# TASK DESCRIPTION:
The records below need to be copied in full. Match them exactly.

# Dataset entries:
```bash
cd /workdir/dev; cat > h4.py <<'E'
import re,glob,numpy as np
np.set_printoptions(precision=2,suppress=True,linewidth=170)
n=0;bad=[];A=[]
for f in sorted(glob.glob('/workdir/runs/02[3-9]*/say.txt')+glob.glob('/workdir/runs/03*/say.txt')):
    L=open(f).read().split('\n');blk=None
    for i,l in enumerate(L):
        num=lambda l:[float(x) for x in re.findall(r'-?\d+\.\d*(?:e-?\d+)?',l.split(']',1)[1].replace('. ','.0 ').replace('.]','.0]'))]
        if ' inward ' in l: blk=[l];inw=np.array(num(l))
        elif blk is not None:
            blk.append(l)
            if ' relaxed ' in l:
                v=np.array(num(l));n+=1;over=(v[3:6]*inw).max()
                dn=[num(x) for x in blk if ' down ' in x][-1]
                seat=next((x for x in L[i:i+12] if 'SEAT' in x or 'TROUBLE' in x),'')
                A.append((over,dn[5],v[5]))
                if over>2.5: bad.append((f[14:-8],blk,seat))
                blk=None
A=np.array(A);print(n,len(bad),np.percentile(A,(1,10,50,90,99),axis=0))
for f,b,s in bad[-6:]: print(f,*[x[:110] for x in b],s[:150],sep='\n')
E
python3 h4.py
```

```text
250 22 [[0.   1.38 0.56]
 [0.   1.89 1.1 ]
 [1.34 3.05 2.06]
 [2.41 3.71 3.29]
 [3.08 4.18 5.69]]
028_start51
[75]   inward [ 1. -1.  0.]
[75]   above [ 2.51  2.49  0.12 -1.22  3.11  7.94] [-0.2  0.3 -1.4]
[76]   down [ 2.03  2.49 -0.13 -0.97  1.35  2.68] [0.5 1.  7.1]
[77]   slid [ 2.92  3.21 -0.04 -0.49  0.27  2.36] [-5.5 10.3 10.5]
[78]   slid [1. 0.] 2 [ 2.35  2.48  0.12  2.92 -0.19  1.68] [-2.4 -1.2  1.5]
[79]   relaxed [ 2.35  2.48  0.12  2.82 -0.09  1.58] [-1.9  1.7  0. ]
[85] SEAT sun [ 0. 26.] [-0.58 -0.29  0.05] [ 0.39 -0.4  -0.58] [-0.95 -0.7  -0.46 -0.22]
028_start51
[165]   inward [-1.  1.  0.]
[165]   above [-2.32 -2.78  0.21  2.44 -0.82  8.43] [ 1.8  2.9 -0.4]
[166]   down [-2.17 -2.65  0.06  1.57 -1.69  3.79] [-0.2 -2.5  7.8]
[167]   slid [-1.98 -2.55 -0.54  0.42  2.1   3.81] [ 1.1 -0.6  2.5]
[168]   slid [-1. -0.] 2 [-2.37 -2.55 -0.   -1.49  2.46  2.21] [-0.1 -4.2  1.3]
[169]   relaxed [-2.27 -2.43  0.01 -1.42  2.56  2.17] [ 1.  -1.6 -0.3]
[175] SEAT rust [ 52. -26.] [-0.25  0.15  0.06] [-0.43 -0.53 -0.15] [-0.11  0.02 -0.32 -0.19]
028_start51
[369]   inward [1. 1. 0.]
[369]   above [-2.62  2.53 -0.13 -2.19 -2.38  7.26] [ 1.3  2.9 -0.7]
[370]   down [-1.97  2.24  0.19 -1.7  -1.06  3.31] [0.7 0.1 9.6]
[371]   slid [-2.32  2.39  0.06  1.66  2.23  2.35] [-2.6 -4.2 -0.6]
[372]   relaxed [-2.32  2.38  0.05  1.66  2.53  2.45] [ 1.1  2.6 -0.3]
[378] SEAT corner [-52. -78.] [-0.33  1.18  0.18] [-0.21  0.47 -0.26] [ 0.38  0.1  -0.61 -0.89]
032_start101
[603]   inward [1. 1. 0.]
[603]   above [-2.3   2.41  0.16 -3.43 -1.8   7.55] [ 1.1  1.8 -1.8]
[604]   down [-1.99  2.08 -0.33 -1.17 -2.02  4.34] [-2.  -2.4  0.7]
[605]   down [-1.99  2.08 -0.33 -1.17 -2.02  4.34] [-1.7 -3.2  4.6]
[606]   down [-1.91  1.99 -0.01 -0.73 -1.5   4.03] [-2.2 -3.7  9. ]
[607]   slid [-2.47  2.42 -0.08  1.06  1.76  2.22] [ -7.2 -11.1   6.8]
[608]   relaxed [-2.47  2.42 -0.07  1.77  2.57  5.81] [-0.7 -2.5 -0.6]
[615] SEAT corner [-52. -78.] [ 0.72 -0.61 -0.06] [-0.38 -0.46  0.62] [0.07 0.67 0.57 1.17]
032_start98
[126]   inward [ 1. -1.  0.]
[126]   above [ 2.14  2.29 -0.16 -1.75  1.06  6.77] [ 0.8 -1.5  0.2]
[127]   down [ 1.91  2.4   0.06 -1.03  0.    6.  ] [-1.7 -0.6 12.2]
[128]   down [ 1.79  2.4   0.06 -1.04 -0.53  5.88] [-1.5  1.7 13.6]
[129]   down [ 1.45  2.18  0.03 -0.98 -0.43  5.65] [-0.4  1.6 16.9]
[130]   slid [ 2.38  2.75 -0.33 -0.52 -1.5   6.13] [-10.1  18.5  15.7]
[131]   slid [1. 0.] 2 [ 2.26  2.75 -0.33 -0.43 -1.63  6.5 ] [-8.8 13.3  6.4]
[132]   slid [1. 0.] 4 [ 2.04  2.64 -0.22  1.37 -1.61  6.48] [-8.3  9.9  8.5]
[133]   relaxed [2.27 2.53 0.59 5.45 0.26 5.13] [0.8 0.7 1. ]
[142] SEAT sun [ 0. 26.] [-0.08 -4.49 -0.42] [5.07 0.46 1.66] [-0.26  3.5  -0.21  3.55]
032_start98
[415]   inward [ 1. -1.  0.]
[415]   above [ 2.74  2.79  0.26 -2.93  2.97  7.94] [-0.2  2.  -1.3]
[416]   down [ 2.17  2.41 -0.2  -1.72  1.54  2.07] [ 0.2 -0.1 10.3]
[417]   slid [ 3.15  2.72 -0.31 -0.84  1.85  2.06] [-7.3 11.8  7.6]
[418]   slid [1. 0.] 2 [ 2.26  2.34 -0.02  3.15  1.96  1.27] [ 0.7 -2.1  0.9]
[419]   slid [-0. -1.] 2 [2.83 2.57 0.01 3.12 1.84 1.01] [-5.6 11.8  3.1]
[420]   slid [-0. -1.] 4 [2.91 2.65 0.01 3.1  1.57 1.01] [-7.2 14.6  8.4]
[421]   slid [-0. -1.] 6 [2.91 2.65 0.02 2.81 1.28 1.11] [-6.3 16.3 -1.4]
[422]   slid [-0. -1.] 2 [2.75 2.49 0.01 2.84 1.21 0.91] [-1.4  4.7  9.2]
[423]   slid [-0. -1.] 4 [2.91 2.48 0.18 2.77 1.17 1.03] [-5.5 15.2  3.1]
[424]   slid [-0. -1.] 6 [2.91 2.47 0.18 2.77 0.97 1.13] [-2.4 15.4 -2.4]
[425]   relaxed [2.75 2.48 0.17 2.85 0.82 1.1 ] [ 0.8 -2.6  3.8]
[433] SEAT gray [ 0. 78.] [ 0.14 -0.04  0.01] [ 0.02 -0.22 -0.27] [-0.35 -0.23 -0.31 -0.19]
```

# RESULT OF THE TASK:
```bash
cd /workdir/dev; cat > h4.py <<'E'
import re,glob,numpy as np
np.set_printoptions(precision=2,suppress=True,linewidth=170)
n=0;bad=[];A=[]
for f in sorted(glob.glob('/workdir/runs/02[3-9]*/say.txt')+glob.glob('/workdir/runs/03*/say.txt')):
    L=open(f).read().split('\n');blk=None
    for i,l in enumerate(L):
        num=lambda l:[float(x) for x in re.findall(r'-?\d+\.\d*(?:e-?\d+)?',l.split(']',1)[1].replace('. ','.0 ').replace('.]','.0]'))]
        if ' inward ' in l: blk=[l];inw=np.array(num(l))
        elif blk is not None:
            blk.append(l)
            if ' relaxed ' in l:
                v=np.array(num(l));n+=1;over=(v[3:6]*inw).max()
                dn=[num(x) for x in blk if ' down ' in x][-1]
                seat=next((x for x in L[i:i+12] if 'SEAT' in x or 'TROUBLE' in x),'')
                A.append((over,dn[5],v[5]))
                if over>2.5: bad.append((f[14:-8],blk,seat))
                blk=None
A=np.array(A);print(n,len(bad),np.percentile(A,(1,10,50,90,99),axis=0))
for f,b,s in bad[-6:]: print(f,*[x[:110] for x in b],s[:150],sep='\n')
E
python3 h4.py
```

```text
250 22 [[0.   1.38 0.56]
 [0.   1.89 1.1 ]
 [1.34 3.05 2.06]
 [2.41 3.71 3.29]
 [3.08 4.18 5.69]]
028_start51
[75]   inward [ 1. -1.  0.]
[75]   above [ 2.51  2.49  0.12 -1.22  3.11  7.94] [-0.2  0.3 -1.4]
[76]   down [ 2.03  2.49 -0.13 -0.97  1.35  2.68] [0.5 1.  7.1]
[77]   slid [ 2.92  3.21 -0.04 -0.49  0.27  2.36] [-5.5 10.3 10.5]
[78]   slid [1. 0.] 2 [ 2.35  2.48  0.12  2.92 -0.19  1.68] [-2.4 -1.2  1.5]
[79]   relaxed [ 2.35  2.48  0.12  2.82 -0.09  1.58] [-1.9  1.7  0. ]
[85] SEAT sun [ 0. 26.] [-0.58 -0.29  0.05] [ 0.39 -0.4  -0.58] [-0.95 -0.7  -0.46 -0.22]
028_start51
[165]   inward [-1.  1.  0.]
[165]   above [-2.32 -2.78  0.21  2.44 -0.82  8.43] [ 1.8  2.9 -0.4]
[166]   down [-2.17 -2.65  0.06  1.57 -1.69  3.79] [-0.2 -2.5  7.8]
[167]   slid [-1.98 -2.55 -0.54  0.42  2.1   3.81] [ 1.1 -0.6  2.5]
[168]   slid [-1. -0.] 2 [-2.37 -2.55 -0.   -1.49  2.46  2.21] [-0.1 -4.2  1.3]
[169]   relaxed [-2.27 -2.43  0.01 -1.42  2.56  2.17] [ 1.  -1.6 -0.3]
[175] SEAT rust [ 52. -26.] [-0.25  0.15  0.06] [-0.43 -0.53 -0.15] [-0.11  0.02 -0.32 -0.19]
028_start51
[369]   inward [1. 1. 0.]
[369]   above [-2.62  2.53 -0.13 -2.19 -2.38  7.26] [ 1.3  2.9 -0.7]
[370]   down [-1.97  2.24  0.19 -1.7  -1.06  3.31] [0.7 0.1 9.6]
[371]   slid [-2.32  2.39  0.06  1.66  2.23  2.35] [-2.6 -4.2 -0.6]
[372]   relaxed [-2.32  2.38  0.05  1.66  2.53  2.45] [ 1.1  2.6 -0.3]
[378] SEAT corner [-52. -78.] [-0.33  1.18  0.18] [-0.21  0.47 -0.26] [ 0.38  0.1  -0.61 -0.89]
032_start101
[603]   inward [1. 1. 0.]
[603]   above [-2.3   2.41  0.16 -3.43 -1.8   7.55] [ 1.1  1.8 -1.8]
[604]   down [-1.99  2.08 -0.33 -1.17 -2.02  4.34] [-2.  -2.4  0.7]
[605]   down [-1.99  2.08 -0.33 -1.17 -2.02  4.34] [-1.7 -3.2  4.6]
[606]   down [-1.91  1.99 -0.01 -0.73 -1.5   4.03] [-2.2 -3.7  9. ]
[607]   slid [-2.47  2.42 -0.08  1.06  1.76  2.22] [ -7.2 -11.1   6.8]
[608]   relaxed [-2.47  2.42 -0.07  1.77  2.57  5.81] [-0.7 -2.5 -0.6]
[615] SEAT corner [-52. -78.] [ 0.72 -0.61 -0.06] [-0.38 -0.46  0.62] [0.07 0.67 0.57 1.17]
032_start98
[126]   inward [ 1. -1.  0.]
[126]   above [ 2.14  2.29 -0.16 -1.75  1.06  6.77] [ 0.8 -1.5  0.2]
[127]   down [ 1.91  2.4   0.06 -1.03  0.    6.  ] [-1.7 -0.6 12.2]
[128]   down [ 1.79  2.4   0.06 -1.04 -0.53  5.88] [-1.5  1.7 13.6]
[129]   down [ 1.45  2.18  0.03 -0.98 -0.43  5.65] [-0.4  1.6 16.9]
[130]   slid [ 2.38  2.75 -0.33 -0.52 -1.5   6.13] [-10.1  18.5  15.7]
[131]   slid [1. 0.] 2 [ 2.26  2.75 -0.33 -0.43 -1.63  6.5 ] [-8.8 13.3  6.4]
[132]   slid [1. 0.] 4 [ 2.04  2.64 -0.22  1.37 -1.61  6.48] [-8.3  9.9  8.5]
[133]   relaxed [2.27 2.53 0.59 5.45 0.26 5.13] [0.8 0.7 1. ]
[142] SEAT sun [ 0. 26.] [-0.08 -4.49 -0.42] [5.07 0.46 1.66] [-0.26  3.5  -0.21  3.55]
032_start98
[415]   inward [ 1. -1.  0.]
[415]   above [ 2.74  2.79  0.26 -2.93  2.97  7.94] [-0.2  2.  -1.3]
[416]   down [ 2.17  2.41 -0.2  -1.72  1.54  2.07] [ 0.2 -0.1 10.3]
[417]   slid [ 3.15  2.72 -0.31 -0.84  1.85  2.06] [-7.3 11.8  7.6]
[418]   slid [1. 0.] 2 [ 2.26  2.34 -0.02  3.15  1.96  1.27] [ 0.7 -2.1  0.9]
[419]   slid [-0. -1.] 2 [2.83 2.57 0.01 3.12 1.84 1.01] [-5.6 11.8  3.1]
[420]   slid [-0. -1.] 4 [2.91 2.65 0.01 3.1  1.57 1.01] [-7.2 14.6  8.4]
[421]   slid [-0. -1.] 6 [2.91 2.65 0.02 2.81 1.28 1.11] [-6.3 16.3 -1.4]
[422]   slid [-0. -1.] 2 [2.75 2.49 0.01 2.84 1.21 0.91] [-1.4  4.7  9.2]
[423]   slid [-0. -1.] 4 [2.91 2.48 0.18 2.77 1.17 1.03] [-5.5 15.2  3.1]
[424]   slid [-0. -1.] 6 [2.91 2.47 0.18 2.77 0.97 1.13] [-2.4 15.4 -2.4]
[425]   relaxed [2.75 2.48 0.17 2.85 0.82 1.1 ] [ 0.8 -2.6  3.8]
[433] SEAT gray [ 0. 78.] [ 0.14 -0.04  0.01] [ 0.02 -0.22 -0.27] [-0.35 -0.23 -0.31 -0.19]
```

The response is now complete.